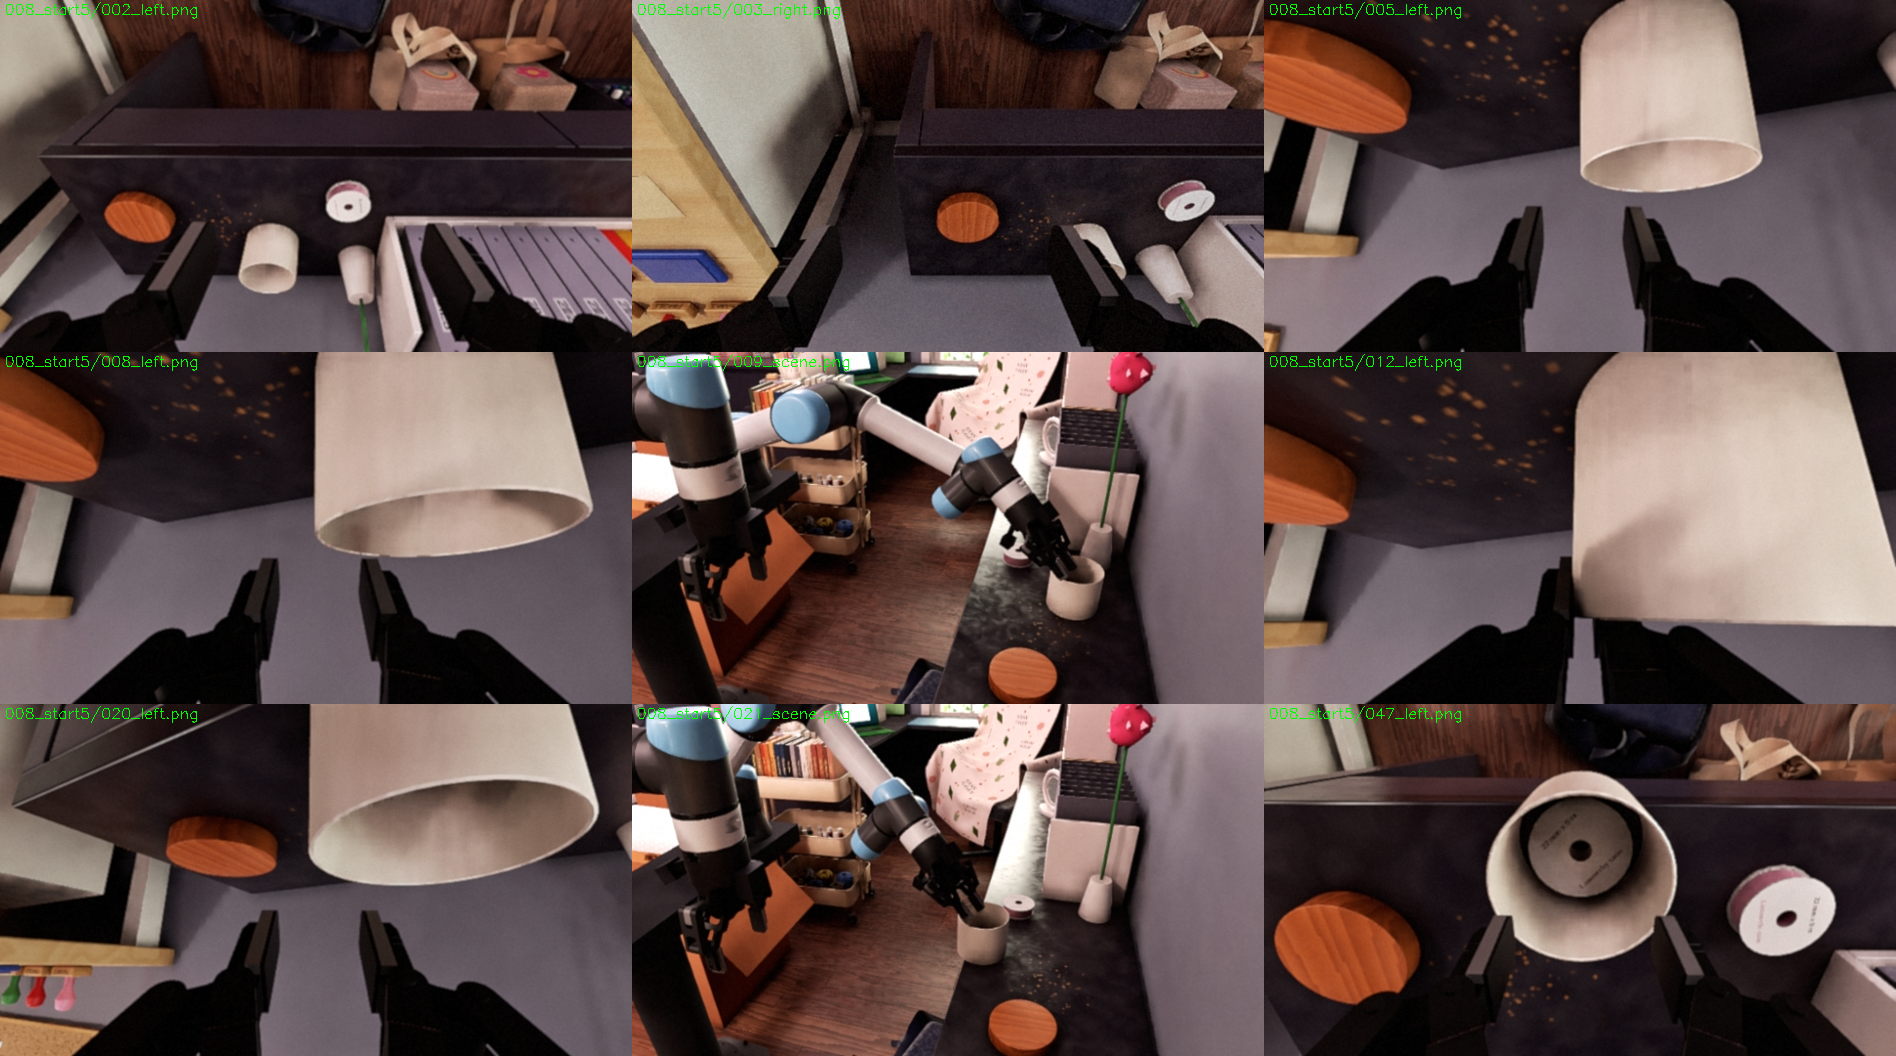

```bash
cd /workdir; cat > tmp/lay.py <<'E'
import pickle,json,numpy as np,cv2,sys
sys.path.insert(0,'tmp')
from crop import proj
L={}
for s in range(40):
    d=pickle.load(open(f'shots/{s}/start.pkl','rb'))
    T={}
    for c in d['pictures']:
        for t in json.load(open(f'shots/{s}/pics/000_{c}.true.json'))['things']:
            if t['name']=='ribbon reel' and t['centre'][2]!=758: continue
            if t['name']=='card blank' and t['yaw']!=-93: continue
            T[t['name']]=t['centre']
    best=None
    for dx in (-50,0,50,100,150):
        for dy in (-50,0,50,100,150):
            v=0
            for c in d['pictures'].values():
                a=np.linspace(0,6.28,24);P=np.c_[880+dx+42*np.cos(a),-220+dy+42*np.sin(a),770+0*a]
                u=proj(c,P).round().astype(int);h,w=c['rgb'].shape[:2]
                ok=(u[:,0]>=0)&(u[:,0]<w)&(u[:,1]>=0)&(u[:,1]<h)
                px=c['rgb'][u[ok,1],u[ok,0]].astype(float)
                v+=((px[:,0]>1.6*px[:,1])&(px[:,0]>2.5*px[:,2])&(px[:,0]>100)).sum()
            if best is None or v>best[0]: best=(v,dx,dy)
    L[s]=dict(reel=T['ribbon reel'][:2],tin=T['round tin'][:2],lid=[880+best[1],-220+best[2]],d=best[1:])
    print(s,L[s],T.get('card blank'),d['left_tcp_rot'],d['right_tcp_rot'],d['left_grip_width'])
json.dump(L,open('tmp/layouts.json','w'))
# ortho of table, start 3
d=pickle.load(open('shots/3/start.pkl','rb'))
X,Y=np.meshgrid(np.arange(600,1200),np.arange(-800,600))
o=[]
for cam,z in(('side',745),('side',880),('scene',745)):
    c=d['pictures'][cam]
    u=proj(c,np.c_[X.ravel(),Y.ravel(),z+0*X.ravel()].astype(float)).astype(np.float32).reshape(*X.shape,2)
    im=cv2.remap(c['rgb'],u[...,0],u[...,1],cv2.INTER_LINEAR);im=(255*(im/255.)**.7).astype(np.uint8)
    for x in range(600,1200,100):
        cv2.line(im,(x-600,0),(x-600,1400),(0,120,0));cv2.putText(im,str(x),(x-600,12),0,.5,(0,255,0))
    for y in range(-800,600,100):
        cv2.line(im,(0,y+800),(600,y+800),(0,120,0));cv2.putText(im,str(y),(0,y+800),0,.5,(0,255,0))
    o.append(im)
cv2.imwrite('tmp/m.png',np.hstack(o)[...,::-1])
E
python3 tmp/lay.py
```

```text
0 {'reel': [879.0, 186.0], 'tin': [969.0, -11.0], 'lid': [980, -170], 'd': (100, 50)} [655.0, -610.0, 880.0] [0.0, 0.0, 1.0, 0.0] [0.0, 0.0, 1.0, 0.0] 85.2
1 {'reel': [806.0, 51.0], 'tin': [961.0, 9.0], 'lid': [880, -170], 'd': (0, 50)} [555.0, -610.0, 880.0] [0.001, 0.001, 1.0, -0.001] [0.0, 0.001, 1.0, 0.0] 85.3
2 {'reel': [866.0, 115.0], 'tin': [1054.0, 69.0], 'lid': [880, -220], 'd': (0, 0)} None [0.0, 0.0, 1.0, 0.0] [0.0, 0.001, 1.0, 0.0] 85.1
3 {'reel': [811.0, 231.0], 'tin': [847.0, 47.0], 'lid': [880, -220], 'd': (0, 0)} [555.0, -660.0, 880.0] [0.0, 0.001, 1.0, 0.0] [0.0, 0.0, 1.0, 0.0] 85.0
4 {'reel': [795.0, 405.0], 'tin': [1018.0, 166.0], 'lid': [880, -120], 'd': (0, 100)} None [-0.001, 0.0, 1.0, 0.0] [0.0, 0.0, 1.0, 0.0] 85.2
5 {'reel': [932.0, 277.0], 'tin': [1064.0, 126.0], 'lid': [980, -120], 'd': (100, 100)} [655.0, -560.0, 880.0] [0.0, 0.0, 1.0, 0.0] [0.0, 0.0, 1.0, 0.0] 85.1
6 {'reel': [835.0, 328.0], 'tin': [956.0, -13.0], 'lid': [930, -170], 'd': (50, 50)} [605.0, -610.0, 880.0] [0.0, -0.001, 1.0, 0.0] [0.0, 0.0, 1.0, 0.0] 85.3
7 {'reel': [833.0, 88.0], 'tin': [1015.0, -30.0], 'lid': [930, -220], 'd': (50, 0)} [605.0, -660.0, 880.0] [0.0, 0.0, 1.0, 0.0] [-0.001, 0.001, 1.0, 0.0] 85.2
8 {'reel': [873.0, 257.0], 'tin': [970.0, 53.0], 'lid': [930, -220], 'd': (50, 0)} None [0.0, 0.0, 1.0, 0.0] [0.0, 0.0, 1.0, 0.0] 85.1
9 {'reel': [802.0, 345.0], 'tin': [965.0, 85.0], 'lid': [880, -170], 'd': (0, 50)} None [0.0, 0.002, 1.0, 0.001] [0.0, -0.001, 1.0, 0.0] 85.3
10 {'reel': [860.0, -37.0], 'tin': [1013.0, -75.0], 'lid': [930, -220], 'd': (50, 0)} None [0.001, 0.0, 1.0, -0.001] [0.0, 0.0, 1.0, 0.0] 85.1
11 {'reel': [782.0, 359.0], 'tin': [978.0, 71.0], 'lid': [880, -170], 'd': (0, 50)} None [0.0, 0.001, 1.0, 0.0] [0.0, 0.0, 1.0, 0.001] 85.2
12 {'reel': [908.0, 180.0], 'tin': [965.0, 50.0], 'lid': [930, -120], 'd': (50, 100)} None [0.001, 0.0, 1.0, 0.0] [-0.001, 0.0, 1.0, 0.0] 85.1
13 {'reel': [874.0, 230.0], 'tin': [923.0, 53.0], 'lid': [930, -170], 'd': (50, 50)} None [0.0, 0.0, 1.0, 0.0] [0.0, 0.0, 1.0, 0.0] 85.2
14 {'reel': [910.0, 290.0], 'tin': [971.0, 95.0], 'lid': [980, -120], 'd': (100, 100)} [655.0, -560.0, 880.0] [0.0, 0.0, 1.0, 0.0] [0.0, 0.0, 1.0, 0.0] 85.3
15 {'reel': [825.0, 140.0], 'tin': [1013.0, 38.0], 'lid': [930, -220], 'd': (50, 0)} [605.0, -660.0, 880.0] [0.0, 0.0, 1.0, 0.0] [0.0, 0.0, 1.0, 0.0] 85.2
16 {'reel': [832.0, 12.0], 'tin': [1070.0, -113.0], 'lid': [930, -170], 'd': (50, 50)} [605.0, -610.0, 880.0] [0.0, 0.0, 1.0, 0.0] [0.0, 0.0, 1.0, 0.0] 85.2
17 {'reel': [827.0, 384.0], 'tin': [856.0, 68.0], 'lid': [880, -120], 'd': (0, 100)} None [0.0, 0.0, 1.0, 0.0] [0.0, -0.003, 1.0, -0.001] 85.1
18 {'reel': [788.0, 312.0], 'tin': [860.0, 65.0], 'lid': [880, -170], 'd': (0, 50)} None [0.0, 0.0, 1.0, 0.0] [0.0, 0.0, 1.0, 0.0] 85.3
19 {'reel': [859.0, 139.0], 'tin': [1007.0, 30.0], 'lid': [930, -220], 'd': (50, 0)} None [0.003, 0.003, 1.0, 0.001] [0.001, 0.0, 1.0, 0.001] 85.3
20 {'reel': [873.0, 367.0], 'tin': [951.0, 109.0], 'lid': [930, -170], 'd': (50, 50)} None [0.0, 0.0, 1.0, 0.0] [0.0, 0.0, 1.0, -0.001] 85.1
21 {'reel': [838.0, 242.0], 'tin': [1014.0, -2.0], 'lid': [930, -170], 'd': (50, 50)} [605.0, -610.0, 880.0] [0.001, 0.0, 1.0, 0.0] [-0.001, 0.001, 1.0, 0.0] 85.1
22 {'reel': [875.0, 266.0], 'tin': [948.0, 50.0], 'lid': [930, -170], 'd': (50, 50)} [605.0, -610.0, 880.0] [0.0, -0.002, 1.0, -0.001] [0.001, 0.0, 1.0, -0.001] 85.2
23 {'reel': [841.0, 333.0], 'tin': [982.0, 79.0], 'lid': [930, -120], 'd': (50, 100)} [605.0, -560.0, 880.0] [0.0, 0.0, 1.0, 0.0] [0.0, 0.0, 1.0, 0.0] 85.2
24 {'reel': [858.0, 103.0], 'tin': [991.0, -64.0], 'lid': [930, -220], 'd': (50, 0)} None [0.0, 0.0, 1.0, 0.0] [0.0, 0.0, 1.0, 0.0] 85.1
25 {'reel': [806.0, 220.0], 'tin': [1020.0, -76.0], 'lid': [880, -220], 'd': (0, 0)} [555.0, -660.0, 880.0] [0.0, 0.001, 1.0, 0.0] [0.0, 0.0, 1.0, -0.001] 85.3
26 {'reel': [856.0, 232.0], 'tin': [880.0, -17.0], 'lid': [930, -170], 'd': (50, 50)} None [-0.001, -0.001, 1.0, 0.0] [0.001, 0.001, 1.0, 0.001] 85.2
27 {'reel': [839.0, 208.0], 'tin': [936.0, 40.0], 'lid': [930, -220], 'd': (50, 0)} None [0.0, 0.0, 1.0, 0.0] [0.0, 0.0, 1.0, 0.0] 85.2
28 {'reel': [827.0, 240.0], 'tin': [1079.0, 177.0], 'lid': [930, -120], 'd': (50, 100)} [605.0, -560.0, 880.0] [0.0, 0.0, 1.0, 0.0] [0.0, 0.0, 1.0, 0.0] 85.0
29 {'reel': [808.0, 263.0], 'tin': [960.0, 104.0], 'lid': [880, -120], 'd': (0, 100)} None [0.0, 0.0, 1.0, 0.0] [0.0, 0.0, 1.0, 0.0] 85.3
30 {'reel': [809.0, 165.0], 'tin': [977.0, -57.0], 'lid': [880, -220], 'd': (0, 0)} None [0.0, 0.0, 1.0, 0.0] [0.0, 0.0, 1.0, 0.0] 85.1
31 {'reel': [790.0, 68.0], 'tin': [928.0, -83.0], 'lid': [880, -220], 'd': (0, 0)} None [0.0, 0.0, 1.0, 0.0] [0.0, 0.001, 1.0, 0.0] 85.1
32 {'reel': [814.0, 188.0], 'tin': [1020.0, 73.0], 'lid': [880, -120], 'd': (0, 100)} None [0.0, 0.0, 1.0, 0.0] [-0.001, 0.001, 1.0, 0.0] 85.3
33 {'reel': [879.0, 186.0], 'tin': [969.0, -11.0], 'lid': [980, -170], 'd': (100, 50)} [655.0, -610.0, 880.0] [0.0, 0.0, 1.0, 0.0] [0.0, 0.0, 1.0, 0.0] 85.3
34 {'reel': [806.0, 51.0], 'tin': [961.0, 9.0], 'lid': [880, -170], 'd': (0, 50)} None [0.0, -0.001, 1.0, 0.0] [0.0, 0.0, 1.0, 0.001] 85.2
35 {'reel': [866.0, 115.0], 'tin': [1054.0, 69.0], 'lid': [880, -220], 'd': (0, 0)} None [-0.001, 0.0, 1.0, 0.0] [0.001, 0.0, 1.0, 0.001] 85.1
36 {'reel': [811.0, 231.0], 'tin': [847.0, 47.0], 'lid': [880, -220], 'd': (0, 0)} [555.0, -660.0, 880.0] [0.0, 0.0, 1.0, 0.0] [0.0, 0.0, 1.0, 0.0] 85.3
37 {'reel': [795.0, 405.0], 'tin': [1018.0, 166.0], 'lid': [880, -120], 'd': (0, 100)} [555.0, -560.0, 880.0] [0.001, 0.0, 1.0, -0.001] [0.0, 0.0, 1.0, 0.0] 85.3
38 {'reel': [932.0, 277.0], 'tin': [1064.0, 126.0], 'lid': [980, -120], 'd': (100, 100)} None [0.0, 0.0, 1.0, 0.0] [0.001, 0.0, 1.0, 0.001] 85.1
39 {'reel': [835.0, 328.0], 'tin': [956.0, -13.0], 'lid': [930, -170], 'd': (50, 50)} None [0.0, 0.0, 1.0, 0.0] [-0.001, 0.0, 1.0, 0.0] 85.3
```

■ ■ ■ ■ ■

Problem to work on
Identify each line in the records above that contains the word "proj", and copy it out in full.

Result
from crop import proj
                u=proj(c,P).round().astype(int);h,w=c['rgb'].shape[:2]
    u=proj(c,np.c_[X.ravel(),Y.ravel(),z+0*X.ravel()].astype(float)).astype(np.float32).reshape(*X.shape,2)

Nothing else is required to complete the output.